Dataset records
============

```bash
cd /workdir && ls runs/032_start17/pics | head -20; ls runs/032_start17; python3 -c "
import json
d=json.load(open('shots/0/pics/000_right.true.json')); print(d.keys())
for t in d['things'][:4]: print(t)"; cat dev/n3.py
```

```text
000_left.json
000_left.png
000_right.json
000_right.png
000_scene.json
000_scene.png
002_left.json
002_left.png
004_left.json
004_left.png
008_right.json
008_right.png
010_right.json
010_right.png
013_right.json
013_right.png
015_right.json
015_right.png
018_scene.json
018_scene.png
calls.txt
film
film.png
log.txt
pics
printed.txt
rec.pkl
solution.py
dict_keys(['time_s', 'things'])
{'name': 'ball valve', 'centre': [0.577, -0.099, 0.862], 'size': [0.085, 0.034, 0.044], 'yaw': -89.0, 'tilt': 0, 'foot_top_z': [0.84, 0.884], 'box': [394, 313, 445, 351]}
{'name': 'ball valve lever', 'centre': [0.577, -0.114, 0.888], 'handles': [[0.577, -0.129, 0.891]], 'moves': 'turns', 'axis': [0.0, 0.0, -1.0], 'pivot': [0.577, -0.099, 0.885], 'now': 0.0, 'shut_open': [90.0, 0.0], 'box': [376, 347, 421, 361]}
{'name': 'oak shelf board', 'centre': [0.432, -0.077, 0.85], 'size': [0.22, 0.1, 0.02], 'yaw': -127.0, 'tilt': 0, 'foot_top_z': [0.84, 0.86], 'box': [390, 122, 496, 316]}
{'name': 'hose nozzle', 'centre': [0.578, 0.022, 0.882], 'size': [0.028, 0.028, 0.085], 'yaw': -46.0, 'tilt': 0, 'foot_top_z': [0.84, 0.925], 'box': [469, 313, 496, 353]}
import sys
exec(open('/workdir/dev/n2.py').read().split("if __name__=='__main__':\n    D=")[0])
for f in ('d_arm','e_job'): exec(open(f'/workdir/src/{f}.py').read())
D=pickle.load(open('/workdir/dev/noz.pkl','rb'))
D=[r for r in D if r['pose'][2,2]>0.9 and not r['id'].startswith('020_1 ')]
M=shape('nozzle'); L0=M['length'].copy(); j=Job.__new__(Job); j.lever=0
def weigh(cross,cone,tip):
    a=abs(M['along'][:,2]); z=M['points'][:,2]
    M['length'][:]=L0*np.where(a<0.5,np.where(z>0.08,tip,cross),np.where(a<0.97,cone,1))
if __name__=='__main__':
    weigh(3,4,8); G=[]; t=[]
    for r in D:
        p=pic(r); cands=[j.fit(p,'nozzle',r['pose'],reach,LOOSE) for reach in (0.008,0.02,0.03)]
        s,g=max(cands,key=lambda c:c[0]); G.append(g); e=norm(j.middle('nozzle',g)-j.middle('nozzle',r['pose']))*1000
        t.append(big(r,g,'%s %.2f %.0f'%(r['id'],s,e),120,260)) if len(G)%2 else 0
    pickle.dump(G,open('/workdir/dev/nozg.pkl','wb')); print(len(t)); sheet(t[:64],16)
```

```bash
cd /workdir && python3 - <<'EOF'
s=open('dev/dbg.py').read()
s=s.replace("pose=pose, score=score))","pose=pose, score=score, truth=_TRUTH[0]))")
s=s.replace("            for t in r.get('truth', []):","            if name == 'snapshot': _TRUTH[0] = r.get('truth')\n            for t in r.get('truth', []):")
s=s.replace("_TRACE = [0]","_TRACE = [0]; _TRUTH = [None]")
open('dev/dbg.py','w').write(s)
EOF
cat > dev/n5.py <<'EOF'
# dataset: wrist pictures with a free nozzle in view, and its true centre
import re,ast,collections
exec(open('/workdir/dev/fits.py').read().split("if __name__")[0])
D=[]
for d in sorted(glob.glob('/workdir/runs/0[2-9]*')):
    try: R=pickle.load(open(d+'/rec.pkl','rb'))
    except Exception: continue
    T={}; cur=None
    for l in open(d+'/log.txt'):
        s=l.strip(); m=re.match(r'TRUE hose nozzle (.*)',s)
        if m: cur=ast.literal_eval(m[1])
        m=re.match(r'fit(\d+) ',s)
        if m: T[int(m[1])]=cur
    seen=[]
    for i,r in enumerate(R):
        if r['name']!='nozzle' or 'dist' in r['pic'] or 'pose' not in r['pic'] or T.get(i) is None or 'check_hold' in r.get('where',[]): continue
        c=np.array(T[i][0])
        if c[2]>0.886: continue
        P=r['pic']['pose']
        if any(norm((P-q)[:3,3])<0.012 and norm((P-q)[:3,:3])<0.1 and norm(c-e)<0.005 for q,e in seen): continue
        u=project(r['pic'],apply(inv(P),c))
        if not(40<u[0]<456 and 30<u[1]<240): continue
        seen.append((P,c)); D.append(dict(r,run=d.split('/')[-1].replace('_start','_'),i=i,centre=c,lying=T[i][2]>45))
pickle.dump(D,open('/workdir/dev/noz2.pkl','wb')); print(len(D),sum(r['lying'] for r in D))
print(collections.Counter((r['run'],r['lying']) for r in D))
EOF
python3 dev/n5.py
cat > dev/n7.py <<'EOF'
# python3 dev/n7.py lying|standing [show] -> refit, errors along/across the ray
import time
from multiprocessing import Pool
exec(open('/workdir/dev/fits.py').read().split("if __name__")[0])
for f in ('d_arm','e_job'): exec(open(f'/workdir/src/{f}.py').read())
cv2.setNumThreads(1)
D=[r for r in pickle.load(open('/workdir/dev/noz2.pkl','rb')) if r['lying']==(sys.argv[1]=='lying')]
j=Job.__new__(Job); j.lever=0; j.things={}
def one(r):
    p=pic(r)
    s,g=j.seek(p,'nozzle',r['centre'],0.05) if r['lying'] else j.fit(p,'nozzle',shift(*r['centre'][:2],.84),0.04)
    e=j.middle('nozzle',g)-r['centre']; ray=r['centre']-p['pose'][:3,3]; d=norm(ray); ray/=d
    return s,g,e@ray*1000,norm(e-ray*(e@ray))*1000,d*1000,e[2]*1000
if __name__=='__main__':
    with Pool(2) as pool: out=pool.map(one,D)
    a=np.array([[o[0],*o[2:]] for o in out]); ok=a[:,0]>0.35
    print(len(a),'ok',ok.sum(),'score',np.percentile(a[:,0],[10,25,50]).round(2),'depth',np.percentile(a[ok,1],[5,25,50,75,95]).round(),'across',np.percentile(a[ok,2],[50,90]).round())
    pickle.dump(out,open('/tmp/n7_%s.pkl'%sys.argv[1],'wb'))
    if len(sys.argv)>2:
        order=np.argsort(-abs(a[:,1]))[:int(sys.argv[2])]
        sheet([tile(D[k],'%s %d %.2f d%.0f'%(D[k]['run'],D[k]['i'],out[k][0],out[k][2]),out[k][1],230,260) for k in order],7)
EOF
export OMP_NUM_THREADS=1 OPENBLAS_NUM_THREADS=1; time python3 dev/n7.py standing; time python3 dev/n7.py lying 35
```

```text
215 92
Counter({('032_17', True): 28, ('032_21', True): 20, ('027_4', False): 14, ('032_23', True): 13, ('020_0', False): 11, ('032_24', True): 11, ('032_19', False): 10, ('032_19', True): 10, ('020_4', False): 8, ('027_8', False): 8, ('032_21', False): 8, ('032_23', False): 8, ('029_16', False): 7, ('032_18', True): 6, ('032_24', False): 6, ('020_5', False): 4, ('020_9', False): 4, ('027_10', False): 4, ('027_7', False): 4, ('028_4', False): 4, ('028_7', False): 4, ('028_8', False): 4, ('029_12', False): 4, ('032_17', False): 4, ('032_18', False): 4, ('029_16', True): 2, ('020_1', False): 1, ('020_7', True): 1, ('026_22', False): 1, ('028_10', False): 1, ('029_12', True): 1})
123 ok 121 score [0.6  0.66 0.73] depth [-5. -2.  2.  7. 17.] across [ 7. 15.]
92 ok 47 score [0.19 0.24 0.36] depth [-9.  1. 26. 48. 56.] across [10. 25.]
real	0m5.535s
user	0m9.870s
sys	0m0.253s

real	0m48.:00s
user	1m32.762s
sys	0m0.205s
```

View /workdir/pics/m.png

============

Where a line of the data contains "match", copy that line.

        s=l.strip(); m=re.match(r'TRUE hose nozzle (.*)',s)
        m=re.match(r'fit(\d+) ',s)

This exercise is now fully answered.